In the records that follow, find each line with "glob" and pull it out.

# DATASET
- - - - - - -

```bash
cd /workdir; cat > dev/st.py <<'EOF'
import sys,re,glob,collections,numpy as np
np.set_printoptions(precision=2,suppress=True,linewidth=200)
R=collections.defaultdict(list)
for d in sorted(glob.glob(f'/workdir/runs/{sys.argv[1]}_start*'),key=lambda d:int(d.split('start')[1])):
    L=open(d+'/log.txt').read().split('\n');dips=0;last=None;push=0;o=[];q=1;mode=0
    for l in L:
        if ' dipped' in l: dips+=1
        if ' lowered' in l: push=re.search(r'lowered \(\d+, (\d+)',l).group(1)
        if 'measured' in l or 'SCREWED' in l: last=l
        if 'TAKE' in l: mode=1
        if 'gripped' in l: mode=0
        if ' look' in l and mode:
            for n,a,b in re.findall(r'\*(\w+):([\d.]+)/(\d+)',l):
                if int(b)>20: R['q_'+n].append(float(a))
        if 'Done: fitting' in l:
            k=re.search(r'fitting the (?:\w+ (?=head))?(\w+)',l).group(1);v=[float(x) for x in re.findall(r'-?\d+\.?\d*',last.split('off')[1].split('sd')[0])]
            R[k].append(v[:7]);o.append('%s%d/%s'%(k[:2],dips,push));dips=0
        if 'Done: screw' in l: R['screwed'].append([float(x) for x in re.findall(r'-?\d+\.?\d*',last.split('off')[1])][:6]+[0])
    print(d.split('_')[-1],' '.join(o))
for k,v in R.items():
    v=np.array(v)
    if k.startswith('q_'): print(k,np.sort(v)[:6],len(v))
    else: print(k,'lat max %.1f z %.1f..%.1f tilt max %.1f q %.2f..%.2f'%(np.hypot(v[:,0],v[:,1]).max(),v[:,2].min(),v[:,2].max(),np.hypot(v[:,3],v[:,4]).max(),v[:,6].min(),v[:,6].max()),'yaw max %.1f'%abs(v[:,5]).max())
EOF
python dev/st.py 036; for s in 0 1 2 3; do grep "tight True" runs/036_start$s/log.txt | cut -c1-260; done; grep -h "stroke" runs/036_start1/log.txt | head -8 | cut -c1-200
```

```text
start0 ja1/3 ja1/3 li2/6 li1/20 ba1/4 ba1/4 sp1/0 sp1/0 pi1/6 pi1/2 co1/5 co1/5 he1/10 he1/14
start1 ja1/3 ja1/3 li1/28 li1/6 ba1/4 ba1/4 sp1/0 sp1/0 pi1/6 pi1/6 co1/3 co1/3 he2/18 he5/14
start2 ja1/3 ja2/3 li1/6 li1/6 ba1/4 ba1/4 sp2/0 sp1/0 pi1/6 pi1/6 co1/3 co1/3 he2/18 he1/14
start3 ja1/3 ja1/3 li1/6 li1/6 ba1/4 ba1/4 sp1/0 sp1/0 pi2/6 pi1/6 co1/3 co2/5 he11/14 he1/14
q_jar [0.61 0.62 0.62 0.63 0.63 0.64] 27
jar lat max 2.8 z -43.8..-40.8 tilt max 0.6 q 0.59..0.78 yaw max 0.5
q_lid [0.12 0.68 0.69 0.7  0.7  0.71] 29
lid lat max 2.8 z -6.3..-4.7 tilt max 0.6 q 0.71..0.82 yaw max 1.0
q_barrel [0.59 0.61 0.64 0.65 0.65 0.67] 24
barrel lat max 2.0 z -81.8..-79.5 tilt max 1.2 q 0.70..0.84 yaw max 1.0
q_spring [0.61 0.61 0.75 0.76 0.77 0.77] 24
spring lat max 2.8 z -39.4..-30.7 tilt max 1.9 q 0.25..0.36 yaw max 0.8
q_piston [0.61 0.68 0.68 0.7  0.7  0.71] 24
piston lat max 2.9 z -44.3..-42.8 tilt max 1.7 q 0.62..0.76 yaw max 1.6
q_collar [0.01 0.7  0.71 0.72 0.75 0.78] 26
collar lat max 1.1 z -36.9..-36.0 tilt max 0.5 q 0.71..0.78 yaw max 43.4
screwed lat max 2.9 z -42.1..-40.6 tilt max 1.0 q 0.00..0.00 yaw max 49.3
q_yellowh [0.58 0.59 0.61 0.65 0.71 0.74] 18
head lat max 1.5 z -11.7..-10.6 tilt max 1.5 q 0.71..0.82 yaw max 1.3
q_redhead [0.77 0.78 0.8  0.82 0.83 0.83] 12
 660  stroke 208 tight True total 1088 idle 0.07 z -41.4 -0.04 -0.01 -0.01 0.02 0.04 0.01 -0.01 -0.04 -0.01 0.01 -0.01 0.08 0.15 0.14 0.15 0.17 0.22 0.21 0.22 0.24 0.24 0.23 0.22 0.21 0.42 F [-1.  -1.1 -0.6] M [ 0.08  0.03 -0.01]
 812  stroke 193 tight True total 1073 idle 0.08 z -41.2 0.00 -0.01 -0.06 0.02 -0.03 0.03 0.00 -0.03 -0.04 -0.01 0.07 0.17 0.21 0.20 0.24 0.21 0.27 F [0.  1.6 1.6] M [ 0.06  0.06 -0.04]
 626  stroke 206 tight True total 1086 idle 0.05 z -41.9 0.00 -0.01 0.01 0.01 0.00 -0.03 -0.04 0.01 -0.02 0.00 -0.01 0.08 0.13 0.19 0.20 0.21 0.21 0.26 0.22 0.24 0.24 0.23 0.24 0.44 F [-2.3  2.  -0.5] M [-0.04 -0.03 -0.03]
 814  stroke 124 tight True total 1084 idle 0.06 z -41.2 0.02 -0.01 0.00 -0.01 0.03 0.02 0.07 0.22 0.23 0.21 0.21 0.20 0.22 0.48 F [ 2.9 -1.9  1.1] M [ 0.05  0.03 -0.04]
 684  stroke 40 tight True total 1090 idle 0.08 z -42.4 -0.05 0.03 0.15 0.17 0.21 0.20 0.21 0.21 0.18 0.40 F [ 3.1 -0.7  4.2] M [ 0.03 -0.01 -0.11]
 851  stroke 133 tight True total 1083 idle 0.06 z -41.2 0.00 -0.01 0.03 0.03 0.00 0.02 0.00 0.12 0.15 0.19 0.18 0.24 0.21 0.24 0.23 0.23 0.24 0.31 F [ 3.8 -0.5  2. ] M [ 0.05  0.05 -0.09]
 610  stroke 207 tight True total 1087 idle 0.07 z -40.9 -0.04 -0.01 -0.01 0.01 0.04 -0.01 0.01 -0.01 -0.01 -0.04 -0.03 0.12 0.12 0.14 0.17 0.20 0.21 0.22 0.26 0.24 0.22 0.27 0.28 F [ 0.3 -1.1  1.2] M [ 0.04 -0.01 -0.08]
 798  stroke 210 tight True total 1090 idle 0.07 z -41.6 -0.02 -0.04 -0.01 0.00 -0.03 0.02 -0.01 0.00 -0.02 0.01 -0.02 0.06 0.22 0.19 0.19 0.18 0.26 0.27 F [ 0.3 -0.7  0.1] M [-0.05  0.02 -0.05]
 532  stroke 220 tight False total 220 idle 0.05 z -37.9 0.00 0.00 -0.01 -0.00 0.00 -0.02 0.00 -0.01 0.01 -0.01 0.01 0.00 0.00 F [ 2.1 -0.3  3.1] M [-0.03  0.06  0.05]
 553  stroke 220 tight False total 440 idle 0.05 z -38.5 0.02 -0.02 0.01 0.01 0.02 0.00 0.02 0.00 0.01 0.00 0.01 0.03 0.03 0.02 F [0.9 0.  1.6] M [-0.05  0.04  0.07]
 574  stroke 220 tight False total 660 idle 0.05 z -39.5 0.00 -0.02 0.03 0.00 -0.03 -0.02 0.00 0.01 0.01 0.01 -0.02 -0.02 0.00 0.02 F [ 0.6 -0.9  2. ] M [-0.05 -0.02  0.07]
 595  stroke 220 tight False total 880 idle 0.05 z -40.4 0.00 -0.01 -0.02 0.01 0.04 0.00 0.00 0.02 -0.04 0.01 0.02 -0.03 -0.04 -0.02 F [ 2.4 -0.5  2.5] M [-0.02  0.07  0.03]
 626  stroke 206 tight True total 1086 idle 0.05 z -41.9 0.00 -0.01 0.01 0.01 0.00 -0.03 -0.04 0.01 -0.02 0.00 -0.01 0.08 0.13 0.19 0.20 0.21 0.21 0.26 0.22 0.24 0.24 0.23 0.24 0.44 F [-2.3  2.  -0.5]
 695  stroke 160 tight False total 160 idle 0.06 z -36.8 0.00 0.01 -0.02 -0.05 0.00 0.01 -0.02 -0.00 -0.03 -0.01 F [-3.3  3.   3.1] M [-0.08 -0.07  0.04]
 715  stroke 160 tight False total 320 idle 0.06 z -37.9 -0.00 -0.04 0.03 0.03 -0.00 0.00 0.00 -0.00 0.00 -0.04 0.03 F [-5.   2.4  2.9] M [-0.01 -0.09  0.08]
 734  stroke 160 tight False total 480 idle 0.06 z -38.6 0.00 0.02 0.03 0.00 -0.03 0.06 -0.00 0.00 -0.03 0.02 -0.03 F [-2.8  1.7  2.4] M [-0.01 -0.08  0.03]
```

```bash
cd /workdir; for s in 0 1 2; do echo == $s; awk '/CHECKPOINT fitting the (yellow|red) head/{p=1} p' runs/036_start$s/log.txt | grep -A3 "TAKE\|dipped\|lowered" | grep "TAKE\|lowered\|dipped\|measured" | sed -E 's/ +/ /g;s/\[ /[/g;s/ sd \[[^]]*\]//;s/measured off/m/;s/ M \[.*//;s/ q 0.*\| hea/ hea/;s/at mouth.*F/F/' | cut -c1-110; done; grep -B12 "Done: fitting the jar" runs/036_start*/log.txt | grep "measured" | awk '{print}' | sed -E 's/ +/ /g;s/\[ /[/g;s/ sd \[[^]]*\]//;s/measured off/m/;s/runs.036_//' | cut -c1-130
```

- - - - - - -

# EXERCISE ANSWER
import sys,re,glob,collections,numpy as np
for d in sorted(glob.glob(f'/workdir/runs/{sys.argv[1]}_start*'),key=lambda d:int(d.split('start')[1])):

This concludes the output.